1099-B: The Delayed 1099

published February, 2012

The IRS has set up new rules for brokerage houses (Schwab, Scott Trade, etc) that they now have to include BASIS as well as their estimation of long term or short term holdings. This means your 1099-B may be delayed this year. And that may mean a delay in processing your tax return.

The tax return for 2011 has a new Schedule D—the place we report capital gains and losses. It is now a summary only, with details of the transactions getting reported on a new form, the Form 8949. There are two sides to this new form, one side for short term, and the other for long term. Also, there are three boxes at the top of each side of each page—and you can only check one box per page. The boxes are to tie to the 1099-B forms: box A is checked when reporting transactions where the brokerage house IS reporting the basis to the IRS. Box B is checked when reporting transactions where the brokerage house IS NOT reporting the basis. Some securities transferred from one brokerage to another didn’t include the basis information, so the new brokerage just doesn’t have the information about basis, so they can’t report it on the 1099-B. If you’ve only used one brokerage house over the years, they MAY have the basis info, but they previously didn’t have to report it to the IRS, so I’m not promising they’ll have it.

Since there is a change in the reporting requirements, several brokerage houses have said it may take them until February 15th to report.

To report stock trades for 2011, we’ll need to have the 1099-B in hand, to make sure what we submit to the IRS on your tax return matches what the brokerage house reports – or you’re likely to get a letter from the IRS asking you to explain the difference.

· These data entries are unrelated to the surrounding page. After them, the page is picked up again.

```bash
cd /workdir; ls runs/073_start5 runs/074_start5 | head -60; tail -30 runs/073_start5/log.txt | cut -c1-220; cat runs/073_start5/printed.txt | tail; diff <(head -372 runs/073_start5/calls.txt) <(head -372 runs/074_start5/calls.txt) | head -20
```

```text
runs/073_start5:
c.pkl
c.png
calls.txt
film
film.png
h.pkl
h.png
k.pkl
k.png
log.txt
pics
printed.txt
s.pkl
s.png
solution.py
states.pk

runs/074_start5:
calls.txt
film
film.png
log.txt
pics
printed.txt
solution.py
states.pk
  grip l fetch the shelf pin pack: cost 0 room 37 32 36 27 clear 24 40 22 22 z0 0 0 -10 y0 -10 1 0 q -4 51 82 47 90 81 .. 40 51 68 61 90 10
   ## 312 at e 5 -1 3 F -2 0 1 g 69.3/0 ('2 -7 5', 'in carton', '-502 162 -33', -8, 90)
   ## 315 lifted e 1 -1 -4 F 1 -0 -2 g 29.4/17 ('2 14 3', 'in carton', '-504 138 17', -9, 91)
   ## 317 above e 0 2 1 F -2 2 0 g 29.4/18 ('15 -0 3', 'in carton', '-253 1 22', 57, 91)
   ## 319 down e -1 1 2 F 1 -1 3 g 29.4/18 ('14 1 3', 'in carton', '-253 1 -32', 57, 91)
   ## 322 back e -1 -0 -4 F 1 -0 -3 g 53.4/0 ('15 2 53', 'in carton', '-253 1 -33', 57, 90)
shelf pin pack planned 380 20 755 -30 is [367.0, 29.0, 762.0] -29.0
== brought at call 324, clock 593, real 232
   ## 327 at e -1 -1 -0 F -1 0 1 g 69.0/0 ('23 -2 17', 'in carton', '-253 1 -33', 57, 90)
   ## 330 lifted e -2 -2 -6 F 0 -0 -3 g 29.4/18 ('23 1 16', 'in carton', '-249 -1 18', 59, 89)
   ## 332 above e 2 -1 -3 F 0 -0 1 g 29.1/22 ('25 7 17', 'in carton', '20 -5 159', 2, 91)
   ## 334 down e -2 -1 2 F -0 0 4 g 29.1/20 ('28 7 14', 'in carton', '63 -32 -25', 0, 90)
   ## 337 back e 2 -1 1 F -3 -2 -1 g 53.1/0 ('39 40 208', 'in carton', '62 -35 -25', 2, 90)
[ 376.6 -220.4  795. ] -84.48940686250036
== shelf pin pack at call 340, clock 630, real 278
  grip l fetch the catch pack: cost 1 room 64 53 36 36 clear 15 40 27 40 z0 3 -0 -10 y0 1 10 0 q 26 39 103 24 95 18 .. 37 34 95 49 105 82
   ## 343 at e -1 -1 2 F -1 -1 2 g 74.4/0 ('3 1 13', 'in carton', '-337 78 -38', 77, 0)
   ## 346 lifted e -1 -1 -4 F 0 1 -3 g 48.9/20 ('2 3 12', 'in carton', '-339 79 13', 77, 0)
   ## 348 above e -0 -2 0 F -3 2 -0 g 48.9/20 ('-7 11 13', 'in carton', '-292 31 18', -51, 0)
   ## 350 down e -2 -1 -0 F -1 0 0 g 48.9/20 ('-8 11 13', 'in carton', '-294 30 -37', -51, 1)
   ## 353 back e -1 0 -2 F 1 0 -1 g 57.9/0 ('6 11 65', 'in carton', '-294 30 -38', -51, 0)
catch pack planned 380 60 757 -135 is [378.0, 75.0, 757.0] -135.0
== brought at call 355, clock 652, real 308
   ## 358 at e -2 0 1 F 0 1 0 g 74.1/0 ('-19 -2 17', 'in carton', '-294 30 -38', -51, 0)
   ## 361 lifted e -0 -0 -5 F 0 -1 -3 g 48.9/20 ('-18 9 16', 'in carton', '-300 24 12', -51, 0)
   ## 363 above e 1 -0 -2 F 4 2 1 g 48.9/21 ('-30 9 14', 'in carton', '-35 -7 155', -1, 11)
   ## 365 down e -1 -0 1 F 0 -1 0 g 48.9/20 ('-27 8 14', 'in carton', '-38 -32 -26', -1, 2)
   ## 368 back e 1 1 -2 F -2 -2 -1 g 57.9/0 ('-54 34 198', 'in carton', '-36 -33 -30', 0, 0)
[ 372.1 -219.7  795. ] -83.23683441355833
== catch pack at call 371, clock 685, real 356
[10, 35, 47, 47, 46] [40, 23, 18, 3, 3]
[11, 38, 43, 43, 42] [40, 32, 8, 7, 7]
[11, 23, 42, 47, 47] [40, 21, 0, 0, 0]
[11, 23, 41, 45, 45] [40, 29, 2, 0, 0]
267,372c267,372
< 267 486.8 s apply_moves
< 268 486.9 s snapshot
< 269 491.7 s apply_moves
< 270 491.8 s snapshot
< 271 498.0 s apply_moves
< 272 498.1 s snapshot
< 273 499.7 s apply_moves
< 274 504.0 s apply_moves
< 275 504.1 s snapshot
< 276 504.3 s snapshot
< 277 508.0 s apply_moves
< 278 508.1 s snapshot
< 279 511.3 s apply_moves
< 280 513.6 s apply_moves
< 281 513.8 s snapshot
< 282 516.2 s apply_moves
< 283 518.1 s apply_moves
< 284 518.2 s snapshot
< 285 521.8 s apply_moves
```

There IS a column on the Form 8949 for “adjustments” in the unlikely (!) event your brokerage house does not compute the gain/loss correctly when reporting the sale price and the cost.

If you have several 1099-B transactions that are short term, and the brokerage has the basis for some and not for others, you’ll have two pages of Form 8949, one with box A checked and another page with box B checked. Since most returns will be efiled, this is not so much a waste of paper as it might seem.